While recent video deblurring methods have advanced significantly, they often overlook two valuable prior information: (1) motion vectors (MVs) and coding residuals (CRs) from video codecs, which provide efficient inter-frame alignment cues, and (2) the rich real-world knowledge embedded in pre-trained diffusion generative models. We present CPGDNet, a novel two-stage framework that effectively leverages both coding priors and generative diffusion priors for high-quality deblurring. First, our coding-prior feature propagation (CPFP) module utilizes MVs for efficient frame alignment and CRs to generate attention masks, addressing motion inaccuracies and texture variations. Second, a coding-prior controlled generation (CPC) module network integrates coding priors into a pretrained diffusion model, guiding it to enhance critical regions and synthesize realistic details. Experiments demonstrate our method achieves state-of-the-art perceptual quality with up to 30% improvement in IQA metrics. Both the code and the codingprior-augmented dataset will be open-sourced.

Paper Structure

This paper contains 20 sections, 7 equations, 11 figures, 4 tables.

Figures (11)

  • Figure 1: Our framework integrates video decoding priors with diffusion-based generative priors for video deblurring. From the compressed video bit stream, we extract motion vectors (MVs) and coding residuals (CRs) alongside decoded frames.
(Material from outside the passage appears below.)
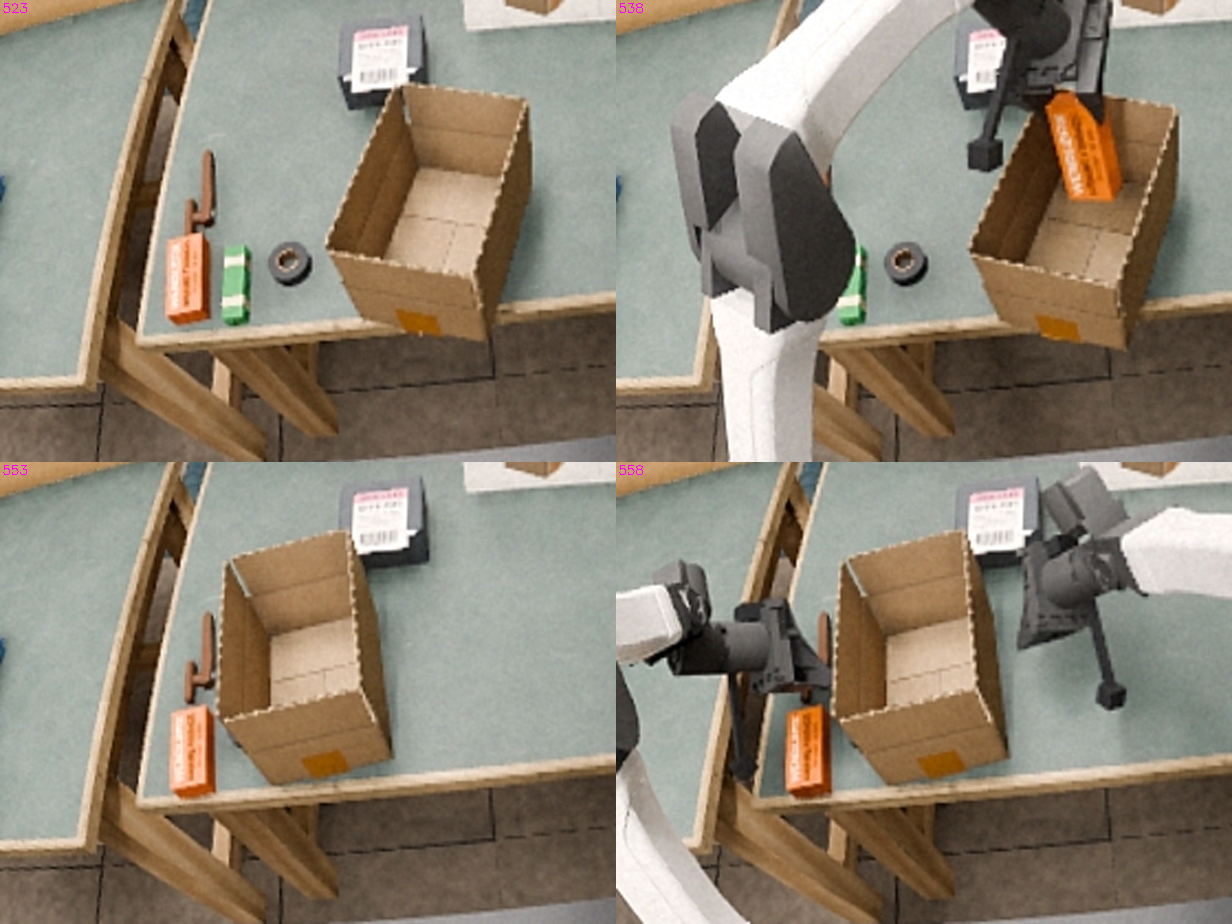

Comparative results show improved blur removal and detail reconstruction. (Zoom in for best view.)
  • Figure 2: Overview of our CPGD-Net pipeline: Our framework consists of (1) a Coding-Prior Feature Propagation (CPFP) module that aligns features through cascaded CPFA blocks and performs initial restoration, followed by (2) a Coding-Prior Controlled Generation (CPC) module that synthesizes high-quality outputs by conditioning a diffusion model on the stage-one results, coding priors (motion vectors/residuals), and text prompts through a denoising process.
  • Figure 3: Visualization of MVs and CRs. (a) Ground truth image; (b) Motion-blurred image. (c) Motion vector. (d) Coding residual.
  • Figure 4: Detile of the CPFA block. Given features $F_{t-1}$, motion vectors $V_{t-1\rightarrow t}$, and coding residuals $R_{t-1\to t}$: (1) Warps $F_{t-1}$ using $V_{t-1\rightarrow t}$ to obtain $\widetilde{F}_t$;(2) Predict deformable convolution parameters $\{O_{t-1\rightarrow t}, M_{t-1\rightarrow t}\}$ via concatenated $\{V_{t-1\rightarrow t}, R_{t-1\to t}, \widetilde{F}_t\}$; (3) Apply $\mathrm{DCN}(F_{t-1}, O_{t-1\rightarrow t}, M_{t-1\to t})$ and fuse with $F^*_{t-1}$ to output $F^*_t$.
  • Figure 5: At each transformer layer, motion vectors $V$ and coding residuals $R$ are converted to an attention mask $A_i$. The mask modulates the query $Q$ to prioritize blur-sensitive regions.